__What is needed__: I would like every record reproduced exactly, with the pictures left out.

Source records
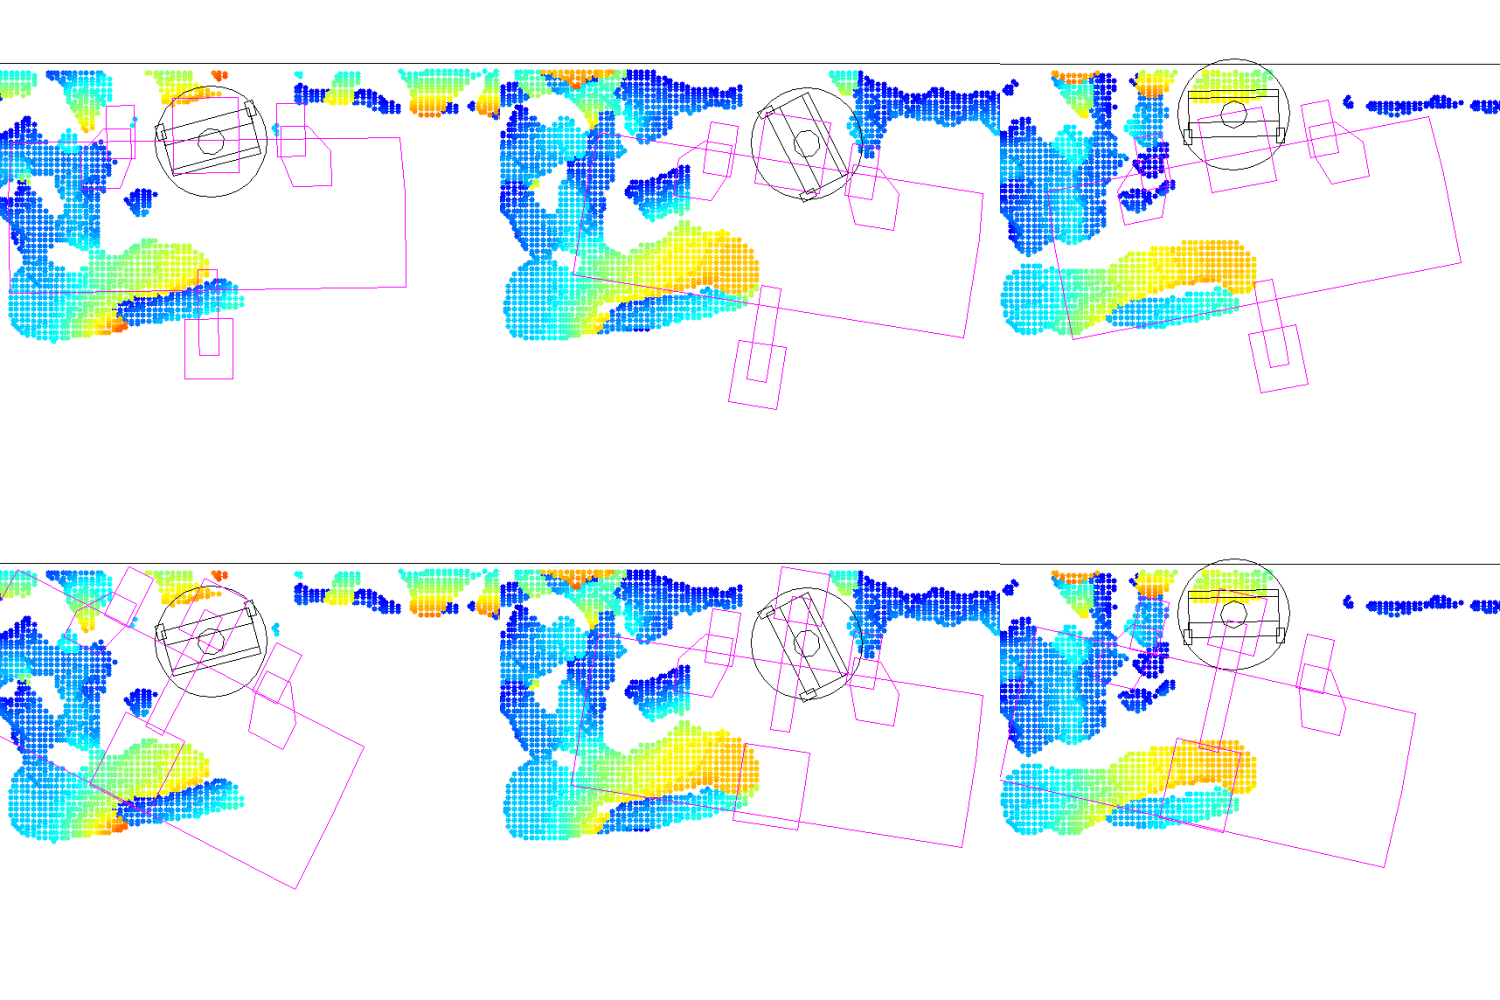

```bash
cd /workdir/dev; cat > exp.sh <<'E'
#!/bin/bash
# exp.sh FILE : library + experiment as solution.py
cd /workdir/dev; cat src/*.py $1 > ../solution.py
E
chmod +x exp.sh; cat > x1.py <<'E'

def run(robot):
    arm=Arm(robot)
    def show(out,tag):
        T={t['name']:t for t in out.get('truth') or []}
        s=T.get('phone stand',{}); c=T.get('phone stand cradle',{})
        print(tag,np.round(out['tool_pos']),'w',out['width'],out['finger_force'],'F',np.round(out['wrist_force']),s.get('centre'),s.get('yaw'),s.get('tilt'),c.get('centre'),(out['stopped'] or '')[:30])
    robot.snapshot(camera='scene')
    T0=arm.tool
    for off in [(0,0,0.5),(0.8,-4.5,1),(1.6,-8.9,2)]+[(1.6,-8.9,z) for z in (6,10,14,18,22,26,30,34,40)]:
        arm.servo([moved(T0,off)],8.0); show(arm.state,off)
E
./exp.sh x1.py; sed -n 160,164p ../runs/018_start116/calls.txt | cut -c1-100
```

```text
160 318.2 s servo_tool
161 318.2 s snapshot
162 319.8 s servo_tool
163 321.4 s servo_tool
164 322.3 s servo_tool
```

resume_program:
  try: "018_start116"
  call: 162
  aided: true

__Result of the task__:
```bash
cd /workdir/dev; cat > exp.sh <<'E'
#!/bin/bash
# exp.sh FILE : library + experiment as solution.py
cd /workdir/dev; cat src/*.py $1 > ../solution.py
E
chmod +x exp.sh; cat > x1.py <<'E'

def run(robot):
    arm=Arm(robot)
    def show(out,tag):
        T={t['name']:t for t in out.get('truth') or []}
        s=T.get('phone stand',{}); c=T.get('phone stand cradle',{})
        print(tag,np.round(out['tool_pos']),'w',out['width'],out['finger_force'],'F',np.round(out['wrist_force']),s.get('centre'),s.get('yaw'),s.get('tilt'),c.get('centre'),(out['stopped'] or '')[:30])
    robot.snapshot(camera='scene')
    T0=arm.tool
    for off in [(0,0,0.5),(0.8,-4.5,1),(1.6,-8.9,2)]+[(1.6,-8.9,z) for z in (6,10,14,18,22,26,30,34,40)]:
        arm.servo([moved(T0,off)],8.0); show(arm.state,off)
E
./exp.sh x1.py; sed -n 160,164p ../runs/018_start116/calls.txt | cut -c1-100
```

```text
160 318.2 s servo_tool
161 318.2 s snapshot
162 319.8 s servo_tool
163 321.4 s servo_tool
164 322.3 s servo_tool
```

resume_program:
  try: "018_start116"
  call: 162
  aided: true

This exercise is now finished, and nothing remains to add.